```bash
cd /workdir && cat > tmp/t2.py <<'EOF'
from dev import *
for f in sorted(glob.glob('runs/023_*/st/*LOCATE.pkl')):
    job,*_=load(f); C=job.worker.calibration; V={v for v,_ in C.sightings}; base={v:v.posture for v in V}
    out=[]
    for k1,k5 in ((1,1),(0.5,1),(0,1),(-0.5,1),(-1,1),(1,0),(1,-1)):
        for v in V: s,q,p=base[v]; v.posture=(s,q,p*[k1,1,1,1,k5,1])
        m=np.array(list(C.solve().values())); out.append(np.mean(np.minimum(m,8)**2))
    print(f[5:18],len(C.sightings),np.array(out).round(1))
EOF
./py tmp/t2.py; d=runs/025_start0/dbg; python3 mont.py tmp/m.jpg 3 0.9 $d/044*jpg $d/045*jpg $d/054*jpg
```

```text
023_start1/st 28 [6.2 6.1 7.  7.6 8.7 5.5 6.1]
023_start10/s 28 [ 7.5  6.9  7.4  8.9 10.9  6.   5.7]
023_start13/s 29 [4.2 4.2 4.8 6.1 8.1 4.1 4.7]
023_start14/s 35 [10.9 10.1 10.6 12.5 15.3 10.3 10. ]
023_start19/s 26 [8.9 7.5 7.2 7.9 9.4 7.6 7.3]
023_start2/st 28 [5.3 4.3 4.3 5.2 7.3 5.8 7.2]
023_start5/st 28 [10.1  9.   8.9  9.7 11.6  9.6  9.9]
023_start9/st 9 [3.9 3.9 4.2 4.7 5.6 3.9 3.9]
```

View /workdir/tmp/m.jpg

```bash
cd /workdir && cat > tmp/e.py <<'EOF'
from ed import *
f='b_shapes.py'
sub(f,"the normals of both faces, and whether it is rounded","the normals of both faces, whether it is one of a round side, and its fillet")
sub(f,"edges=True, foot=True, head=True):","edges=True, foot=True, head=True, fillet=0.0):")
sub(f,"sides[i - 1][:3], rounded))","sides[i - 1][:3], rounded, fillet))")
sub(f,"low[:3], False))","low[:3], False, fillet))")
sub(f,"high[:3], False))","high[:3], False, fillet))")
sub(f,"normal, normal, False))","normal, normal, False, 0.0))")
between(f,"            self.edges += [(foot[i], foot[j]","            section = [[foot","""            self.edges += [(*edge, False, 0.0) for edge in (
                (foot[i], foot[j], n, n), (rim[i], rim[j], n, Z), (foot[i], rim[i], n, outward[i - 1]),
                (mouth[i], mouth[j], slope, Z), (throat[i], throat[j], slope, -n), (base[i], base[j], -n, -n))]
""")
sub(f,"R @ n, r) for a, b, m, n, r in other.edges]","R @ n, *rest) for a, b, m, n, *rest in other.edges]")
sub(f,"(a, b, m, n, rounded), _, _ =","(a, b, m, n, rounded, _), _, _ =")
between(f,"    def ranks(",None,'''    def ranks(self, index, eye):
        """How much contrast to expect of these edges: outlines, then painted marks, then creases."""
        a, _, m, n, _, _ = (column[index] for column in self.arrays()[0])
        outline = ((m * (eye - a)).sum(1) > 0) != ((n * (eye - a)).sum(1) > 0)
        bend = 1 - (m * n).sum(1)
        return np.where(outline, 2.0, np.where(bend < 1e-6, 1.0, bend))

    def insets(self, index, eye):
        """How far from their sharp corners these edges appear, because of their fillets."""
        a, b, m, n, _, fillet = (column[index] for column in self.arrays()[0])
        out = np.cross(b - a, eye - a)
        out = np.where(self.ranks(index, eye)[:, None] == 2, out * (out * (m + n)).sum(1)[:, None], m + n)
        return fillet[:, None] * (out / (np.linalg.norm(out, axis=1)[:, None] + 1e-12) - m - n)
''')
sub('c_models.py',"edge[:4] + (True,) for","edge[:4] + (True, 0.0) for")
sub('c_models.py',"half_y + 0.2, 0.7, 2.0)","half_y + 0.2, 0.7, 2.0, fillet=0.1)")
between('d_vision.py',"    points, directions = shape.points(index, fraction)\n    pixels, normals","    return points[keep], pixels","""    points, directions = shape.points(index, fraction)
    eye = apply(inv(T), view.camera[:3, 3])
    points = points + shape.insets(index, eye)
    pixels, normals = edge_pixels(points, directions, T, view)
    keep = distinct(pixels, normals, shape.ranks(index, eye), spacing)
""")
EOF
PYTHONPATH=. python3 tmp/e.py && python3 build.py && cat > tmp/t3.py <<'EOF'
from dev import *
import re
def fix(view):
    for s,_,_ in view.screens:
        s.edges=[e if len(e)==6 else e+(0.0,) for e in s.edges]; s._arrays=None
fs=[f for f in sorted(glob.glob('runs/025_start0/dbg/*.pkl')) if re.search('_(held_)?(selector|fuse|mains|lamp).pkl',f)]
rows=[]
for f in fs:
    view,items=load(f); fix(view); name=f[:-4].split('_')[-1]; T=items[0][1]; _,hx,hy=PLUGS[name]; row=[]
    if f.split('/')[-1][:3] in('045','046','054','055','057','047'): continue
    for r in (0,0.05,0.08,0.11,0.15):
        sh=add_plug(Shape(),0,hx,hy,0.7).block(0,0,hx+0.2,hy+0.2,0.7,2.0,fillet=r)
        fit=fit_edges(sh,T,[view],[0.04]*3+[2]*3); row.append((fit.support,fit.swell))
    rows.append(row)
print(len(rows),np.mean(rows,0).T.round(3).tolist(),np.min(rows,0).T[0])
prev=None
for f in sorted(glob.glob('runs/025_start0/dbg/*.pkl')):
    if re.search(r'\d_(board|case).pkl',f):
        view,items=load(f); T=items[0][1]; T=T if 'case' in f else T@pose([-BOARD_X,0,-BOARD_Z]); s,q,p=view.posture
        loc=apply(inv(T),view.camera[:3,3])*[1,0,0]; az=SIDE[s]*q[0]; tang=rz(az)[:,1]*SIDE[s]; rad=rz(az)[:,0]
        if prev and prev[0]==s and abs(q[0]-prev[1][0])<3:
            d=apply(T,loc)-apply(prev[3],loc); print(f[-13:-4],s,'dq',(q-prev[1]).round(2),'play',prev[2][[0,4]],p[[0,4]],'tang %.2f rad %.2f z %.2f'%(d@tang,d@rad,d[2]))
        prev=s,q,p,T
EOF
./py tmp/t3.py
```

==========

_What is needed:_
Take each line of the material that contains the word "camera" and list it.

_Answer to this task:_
    eye = apply(inv(T), view.camera[:3, 3])
        loc=apply(inv(T),view.camera[:3,3])*[1,0,0]; az=SIDE[s]*q[0]; tang=rz(az)[:,1]*SIDE[s]; rad=rz(az)[:,0]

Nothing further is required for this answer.